Aber dann begann eigentlich das Verhängnis. Der Zugführer hatte sich wohl verausgabt. Der Zug schlich dann an den letzten 1.160 Jumbolängen in 50 Minuten vorbei. Manchmal hielt er auch zum Verschnaufen an.
Totaler konditioneller Einbruch? War wohl ohne Blutdoping unterwegs, oder was? Oder hat die Bahn schon Stau auf dem Schienennetz vor Ballungszentren?

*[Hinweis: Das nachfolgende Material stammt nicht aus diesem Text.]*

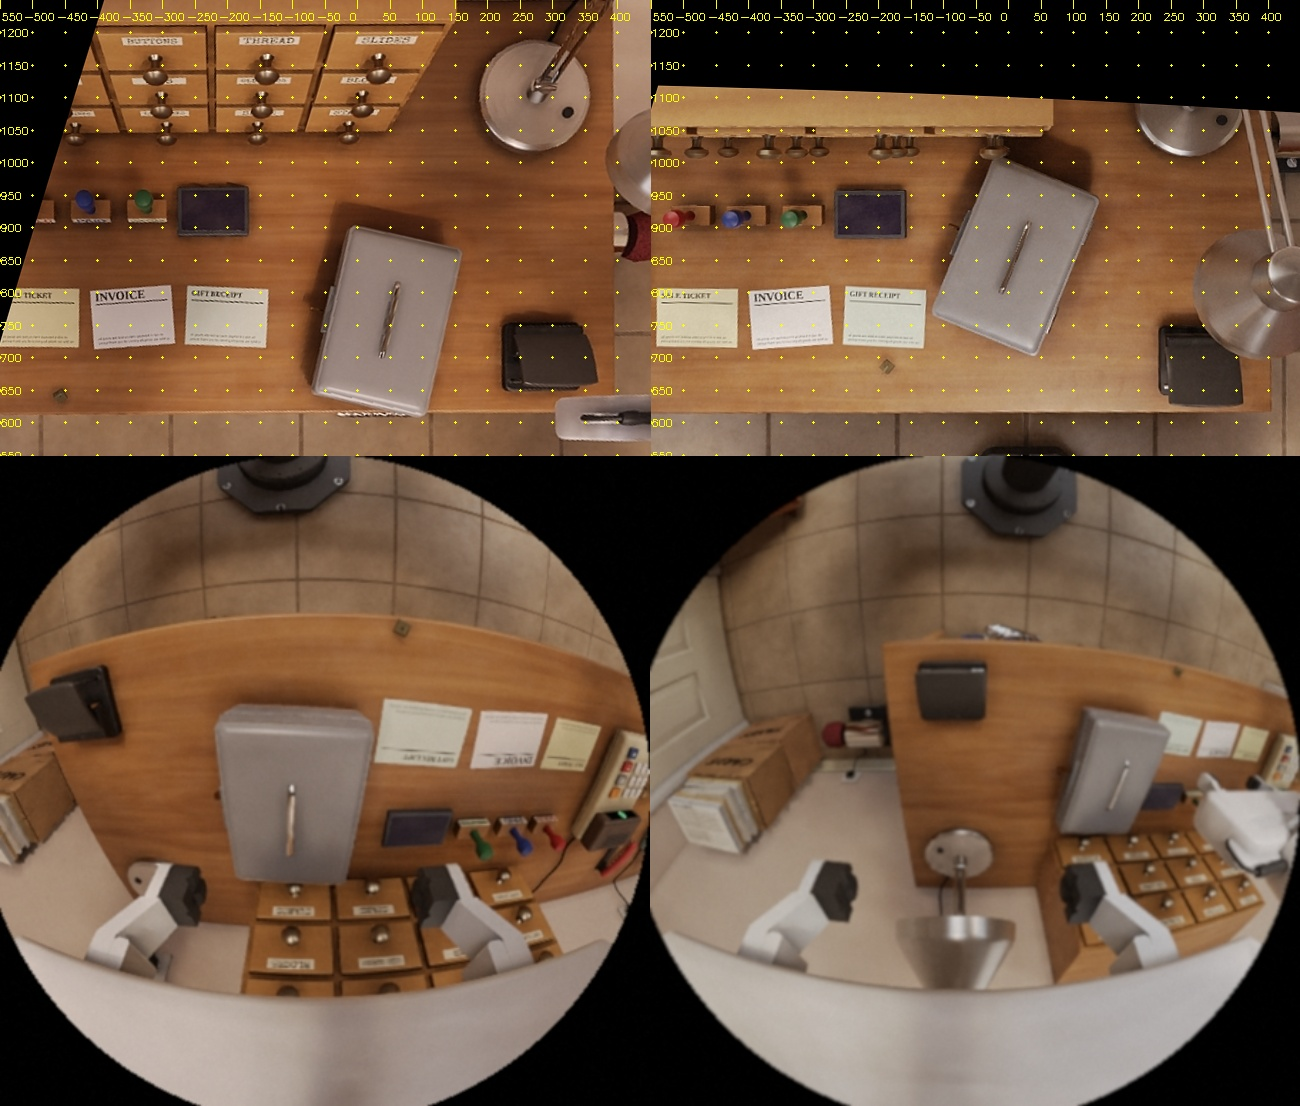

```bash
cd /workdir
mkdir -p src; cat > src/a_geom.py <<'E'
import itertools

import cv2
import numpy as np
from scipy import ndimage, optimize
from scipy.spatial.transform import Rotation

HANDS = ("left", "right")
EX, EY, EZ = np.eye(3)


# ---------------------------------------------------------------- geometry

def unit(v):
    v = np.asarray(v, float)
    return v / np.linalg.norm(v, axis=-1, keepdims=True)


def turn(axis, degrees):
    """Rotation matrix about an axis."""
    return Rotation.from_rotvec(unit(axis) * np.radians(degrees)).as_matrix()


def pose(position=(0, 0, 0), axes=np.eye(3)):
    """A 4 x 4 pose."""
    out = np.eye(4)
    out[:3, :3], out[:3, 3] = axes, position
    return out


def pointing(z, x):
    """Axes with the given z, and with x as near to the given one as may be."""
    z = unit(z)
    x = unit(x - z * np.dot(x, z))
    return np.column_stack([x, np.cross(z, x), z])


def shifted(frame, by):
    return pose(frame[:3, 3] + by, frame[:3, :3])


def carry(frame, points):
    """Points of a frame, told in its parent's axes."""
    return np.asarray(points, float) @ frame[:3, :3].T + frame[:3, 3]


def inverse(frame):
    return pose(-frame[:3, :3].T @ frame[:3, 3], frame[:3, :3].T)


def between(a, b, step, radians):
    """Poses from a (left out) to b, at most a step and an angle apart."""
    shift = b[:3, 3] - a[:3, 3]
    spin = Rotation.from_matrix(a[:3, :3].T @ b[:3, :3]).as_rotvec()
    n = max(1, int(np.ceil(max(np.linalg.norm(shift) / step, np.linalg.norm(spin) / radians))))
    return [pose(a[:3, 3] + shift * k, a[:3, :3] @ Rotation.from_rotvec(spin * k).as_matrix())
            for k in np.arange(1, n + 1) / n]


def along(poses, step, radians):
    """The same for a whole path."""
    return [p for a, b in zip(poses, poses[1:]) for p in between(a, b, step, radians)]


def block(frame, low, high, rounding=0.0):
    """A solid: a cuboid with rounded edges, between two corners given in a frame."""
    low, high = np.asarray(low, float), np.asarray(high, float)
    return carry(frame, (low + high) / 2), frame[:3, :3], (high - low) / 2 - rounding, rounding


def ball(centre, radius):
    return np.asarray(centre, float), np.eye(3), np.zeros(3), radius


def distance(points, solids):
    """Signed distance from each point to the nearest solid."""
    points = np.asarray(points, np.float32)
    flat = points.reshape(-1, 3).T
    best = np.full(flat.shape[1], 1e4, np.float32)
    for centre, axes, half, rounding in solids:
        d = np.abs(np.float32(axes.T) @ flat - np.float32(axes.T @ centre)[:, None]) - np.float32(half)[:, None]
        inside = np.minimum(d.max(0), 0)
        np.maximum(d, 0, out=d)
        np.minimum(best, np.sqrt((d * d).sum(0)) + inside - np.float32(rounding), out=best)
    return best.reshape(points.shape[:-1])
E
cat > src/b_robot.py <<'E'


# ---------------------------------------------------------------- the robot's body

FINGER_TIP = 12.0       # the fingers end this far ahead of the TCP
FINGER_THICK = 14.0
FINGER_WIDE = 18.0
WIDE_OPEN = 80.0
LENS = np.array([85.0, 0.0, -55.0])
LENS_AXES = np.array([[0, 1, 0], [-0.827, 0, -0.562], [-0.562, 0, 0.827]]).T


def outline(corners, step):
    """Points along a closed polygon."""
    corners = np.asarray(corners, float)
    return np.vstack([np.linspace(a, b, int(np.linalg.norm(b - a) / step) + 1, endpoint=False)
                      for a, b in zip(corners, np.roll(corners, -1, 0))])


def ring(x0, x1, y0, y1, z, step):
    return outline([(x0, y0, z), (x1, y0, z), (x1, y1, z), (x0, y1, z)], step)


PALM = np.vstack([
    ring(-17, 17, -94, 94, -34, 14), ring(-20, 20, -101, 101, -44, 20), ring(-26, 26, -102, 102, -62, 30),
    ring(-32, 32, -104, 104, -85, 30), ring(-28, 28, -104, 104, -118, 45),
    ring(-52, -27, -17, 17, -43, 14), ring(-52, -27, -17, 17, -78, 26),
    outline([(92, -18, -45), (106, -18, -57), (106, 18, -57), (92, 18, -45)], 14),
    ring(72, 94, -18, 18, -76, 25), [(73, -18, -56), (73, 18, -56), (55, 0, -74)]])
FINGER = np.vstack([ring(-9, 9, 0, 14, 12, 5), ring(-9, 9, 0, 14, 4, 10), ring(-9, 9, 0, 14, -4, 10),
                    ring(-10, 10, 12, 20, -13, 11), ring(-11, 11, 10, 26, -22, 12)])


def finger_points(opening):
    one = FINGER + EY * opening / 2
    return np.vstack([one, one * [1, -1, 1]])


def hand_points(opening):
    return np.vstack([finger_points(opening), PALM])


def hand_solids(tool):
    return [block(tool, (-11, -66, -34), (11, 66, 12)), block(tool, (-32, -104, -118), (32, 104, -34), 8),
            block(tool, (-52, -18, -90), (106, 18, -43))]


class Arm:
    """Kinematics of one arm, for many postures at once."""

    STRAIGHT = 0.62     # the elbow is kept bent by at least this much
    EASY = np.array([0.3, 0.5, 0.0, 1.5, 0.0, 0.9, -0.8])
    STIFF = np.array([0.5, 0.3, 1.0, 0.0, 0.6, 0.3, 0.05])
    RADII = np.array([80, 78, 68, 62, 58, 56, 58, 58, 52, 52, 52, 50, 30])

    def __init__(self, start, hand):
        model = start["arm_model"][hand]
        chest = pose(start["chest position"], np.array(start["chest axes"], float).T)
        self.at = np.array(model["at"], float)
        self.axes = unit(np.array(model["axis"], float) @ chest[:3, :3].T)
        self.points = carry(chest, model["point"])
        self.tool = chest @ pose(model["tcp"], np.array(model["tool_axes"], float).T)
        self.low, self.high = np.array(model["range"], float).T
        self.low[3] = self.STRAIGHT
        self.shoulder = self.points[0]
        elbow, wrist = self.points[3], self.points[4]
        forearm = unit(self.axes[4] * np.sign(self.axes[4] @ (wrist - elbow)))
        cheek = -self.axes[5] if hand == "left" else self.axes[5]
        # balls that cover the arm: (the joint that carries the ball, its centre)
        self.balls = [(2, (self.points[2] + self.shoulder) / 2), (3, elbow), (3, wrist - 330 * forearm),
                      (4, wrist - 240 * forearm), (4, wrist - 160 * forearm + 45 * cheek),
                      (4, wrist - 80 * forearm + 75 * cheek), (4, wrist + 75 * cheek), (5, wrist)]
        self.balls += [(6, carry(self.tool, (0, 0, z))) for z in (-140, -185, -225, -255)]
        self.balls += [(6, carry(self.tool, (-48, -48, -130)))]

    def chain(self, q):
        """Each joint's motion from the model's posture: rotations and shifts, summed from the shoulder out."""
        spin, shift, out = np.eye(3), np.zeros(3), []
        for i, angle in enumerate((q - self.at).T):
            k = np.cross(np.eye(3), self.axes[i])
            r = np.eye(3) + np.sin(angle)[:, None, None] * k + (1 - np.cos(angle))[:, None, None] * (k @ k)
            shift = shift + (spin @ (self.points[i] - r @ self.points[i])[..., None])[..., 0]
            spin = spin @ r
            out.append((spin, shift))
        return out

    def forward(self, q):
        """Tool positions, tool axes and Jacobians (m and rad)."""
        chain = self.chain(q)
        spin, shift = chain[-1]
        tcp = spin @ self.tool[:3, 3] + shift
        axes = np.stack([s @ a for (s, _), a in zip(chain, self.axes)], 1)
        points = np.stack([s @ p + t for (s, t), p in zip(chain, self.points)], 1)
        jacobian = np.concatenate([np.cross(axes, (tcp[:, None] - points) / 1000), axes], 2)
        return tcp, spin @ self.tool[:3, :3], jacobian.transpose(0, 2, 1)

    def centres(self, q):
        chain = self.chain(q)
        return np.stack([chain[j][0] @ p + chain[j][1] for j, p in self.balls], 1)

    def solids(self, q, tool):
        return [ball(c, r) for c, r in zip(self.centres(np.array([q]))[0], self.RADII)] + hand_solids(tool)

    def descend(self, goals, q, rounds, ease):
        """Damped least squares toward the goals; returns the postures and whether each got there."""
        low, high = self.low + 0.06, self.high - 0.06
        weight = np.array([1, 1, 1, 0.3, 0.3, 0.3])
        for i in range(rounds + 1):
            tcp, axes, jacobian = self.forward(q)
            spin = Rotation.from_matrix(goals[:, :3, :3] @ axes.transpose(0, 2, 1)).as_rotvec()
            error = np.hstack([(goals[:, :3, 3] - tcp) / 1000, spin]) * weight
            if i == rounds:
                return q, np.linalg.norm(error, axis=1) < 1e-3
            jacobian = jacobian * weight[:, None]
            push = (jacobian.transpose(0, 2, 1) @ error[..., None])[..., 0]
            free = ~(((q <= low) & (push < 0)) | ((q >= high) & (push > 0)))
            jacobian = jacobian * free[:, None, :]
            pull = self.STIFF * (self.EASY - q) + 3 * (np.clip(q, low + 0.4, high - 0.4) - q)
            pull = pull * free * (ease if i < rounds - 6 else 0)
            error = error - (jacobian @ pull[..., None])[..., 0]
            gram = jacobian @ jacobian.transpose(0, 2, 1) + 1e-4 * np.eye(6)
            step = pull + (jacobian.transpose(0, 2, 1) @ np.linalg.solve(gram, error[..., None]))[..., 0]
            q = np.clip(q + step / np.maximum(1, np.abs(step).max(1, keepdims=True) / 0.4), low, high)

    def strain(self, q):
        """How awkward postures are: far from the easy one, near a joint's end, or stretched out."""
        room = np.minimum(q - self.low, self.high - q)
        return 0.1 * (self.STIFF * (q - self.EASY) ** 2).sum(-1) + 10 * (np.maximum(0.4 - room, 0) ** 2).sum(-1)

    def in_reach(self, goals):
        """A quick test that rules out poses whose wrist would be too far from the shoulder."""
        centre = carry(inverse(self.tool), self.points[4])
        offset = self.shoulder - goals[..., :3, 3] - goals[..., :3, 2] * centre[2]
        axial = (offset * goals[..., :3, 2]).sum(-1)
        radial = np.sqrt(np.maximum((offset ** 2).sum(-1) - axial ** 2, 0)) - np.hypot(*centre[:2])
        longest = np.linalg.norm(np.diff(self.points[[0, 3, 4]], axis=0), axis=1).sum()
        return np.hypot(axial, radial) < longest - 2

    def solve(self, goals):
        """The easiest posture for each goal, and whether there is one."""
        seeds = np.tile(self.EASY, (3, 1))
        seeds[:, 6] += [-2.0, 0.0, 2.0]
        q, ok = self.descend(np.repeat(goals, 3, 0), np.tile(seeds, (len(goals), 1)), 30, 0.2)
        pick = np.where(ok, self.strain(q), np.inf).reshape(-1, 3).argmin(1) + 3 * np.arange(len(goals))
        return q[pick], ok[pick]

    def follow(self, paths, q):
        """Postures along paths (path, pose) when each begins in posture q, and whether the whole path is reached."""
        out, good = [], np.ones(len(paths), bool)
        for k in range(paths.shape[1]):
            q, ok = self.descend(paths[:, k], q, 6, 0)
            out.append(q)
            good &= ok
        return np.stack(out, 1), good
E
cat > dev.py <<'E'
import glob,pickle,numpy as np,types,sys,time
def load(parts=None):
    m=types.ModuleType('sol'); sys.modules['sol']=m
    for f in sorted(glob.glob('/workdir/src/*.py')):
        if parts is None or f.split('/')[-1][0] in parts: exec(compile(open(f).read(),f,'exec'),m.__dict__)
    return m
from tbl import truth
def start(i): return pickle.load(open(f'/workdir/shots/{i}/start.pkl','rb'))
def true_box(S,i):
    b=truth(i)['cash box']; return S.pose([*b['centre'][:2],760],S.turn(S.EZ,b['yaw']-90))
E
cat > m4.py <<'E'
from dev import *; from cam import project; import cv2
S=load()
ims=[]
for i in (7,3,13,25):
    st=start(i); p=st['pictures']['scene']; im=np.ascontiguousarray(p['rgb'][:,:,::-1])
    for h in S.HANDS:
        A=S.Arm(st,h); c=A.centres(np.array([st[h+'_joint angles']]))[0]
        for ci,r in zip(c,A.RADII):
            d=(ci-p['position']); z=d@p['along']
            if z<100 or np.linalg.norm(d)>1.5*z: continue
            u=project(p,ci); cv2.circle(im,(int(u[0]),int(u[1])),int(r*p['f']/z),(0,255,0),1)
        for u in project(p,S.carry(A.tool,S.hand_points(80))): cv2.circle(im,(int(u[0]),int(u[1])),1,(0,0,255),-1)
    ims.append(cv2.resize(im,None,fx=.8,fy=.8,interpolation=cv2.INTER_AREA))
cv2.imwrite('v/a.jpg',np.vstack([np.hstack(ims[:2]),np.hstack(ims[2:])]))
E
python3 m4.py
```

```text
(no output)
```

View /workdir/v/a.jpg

Die Bahn ersparte den Insassen weitere Informationen über die dabei unstolz erreichten Geschwindigkeiten.
Ob der ICE-Zug in der Zeit dann auch noch von Schmetterlingen überholt wurde, konnte ich leider nicht feststellen. Die Wagon-Scheiben waren ungeputzt.
Und solche schwindelerregende Geschwindigkeiten haben dann auch ihren Preis: Drei Minuten Verspätung.
Was sagt man da als Reisender?
Glück gehabt.
Zumindest habe ich noch nie so schnell und in Erdnähe meine Musik gehört … ;)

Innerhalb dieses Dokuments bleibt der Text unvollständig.